I think he thinks I'm just always going to be there, be with him, and never, ever leave him. Maybe, maybe not. I have no path.

Friday, June 04, 2004

All Kinds of Questions

I started seeing a therapist again yesterday to work out all the upcoming twists and turns in my life and she told me to write in a journal. I've always been a writer and journaler but mostly I type on the computer. So I thought it would be good to start this file on my comp.

I'm supposed to write about my feelings and my goals. My feelings are all over the map and my only goal these days is to survive emotionally to the next day.

Today has mostly been about tears. My husband (CP) and I get along fine - enjoy each other's company and then wham! one sentence puts us right back in hell. This time it was a silly discussion about the fax machine vs. having voice mail and I realize again how much different his life would be without me in it. Silly that a thing like that would make me realize this.

It hurts because I liked my life with him in it, but I don't know if he likes his life with me. He wants the whole "Mormon" life and that's not me. Am I keeping him from God?

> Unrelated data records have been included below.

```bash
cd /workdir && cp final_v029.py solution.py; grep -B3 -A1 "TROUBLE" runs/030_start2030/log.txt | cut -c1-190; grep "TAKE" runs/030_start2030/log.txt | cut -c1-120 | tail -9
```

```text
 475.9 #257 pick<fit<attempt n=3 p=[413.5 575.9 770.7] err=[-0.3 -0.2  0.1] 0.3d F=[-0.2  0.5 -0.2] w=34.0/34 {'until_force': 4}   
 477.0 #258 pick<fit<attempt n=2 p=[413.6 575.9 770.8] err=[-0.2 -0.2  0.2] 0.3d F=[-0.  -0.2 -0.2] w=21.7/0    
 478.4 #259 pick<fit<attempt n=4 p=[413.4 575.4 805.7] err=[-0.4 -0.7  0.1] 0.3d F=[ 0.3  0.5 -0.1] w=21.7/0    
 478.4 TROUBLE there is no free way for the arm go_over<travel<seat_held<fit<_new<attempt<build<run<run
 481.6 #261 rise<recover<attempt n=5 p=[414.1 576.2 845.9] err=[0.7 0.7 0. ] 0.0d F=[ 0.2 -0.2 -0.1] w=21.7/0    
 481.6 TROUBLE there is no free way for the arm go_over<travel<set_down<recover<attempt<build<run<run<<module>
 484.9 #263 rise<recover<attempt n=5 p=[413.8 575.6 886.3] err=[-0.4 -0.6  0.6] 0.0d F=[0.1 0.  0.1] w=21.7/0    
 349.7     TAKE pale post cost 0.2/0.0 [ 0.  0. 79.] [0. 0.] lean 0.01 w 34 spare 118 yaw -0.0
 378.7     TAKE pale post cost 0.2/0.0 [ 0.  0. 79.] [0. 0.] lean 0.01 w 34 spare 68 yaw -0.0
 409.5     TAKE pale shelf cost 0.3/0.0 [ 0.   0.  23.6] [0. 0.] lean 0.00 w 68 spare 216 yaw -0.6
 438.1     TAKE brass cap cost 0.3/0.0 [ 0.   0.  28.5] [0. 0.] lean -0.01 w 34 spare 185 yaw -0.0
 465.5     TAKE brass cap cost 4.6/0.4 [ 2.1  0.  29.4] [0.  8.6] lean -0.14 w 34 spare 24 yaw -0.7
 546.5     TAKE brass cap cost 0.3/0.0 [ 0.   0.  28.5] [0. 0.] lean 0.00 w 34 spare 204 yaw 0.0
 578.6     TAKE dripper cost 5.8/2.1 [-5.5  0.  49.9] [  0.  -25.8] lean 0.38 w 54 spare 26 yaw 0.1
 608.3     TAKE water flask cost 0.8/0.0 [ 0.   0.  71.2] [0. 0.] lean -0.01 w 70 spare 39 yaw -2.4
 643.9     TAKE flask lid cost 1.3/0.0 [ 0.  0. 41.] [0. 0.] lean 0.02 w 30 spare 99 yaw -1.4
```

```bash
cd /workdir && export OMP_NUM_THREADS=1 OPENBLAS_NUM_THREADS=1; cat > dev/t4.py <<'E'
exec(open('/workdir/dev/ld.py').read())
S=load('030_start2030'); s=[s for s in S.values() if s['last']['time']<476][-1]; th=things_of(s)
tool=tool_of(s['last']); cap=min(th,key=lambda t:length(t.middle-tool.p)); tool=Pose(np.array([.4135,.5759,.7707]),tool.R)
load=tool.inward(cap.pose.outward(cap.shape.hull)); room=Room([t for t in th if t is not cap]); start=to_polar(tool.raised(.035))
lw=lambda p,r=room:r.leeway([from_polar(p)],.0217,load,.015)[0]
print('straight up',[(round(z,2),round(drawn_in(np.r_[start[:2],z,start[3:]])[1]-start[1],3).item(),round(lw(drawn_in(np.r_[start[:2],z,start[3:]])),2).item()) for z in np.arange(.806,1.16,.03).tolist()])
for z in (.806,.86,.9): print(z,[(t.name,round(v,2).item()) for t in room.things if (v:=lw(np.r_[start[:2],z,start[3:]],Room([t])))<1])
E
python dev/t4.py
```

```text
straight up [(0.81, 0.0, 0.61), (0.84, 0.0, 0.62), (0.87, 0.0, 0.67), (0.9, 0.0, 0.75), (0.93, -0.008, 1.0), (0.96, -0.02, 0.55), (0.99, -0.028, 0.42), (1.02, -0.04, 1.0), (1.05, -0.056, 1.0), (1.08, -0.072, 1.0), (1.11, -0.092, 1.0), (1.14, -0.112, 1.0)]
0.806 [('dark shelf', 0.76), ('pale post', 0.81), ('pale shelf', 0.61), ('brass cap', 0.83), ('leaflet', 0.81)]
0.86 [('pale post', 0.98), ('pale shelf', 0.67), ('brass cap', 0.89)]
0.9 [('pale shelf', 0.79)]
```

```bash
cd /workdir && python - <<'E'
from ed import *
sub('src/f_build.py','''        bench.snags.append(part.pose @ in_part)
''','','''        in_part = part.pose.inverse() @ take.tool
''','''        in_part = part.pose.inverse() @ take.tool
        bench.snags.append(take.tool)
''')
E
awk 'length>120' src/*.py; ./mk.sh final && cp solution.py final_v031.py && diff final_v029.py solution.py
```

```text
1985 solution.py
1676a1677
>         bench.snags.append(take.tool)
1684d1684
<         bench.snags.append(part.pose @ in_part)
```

Am I keeping him from his eternal glory? He says he's not getting anything from our relationship. Can he get something from our relationship if I never go back to church? Will he view his life as a terrible in the end? A terrible compromise?

It should be easy for me to leave so that he can have the life he wants. I'm holding him back. But it's not easy to leave because of the kids. I love them, but again CP wants them in church and if they believe all that crap they might end up thinking I'm not worth it and they won't really be "with" me. I don't think CP wants me to have the kids. I'm pretty sure he'll fight me on that and I don't want to put them through a custody fight, but I'm preparing for the worst.

I know if we end this thing now, I'll be happier. He'll be happier, the kids will be happier....the tension will ease. And I'll be letting CP go to have the life he wants and maybe I can have the life I want. Maybe I can find someone with whom I can be myself and someone who will love me no matter what.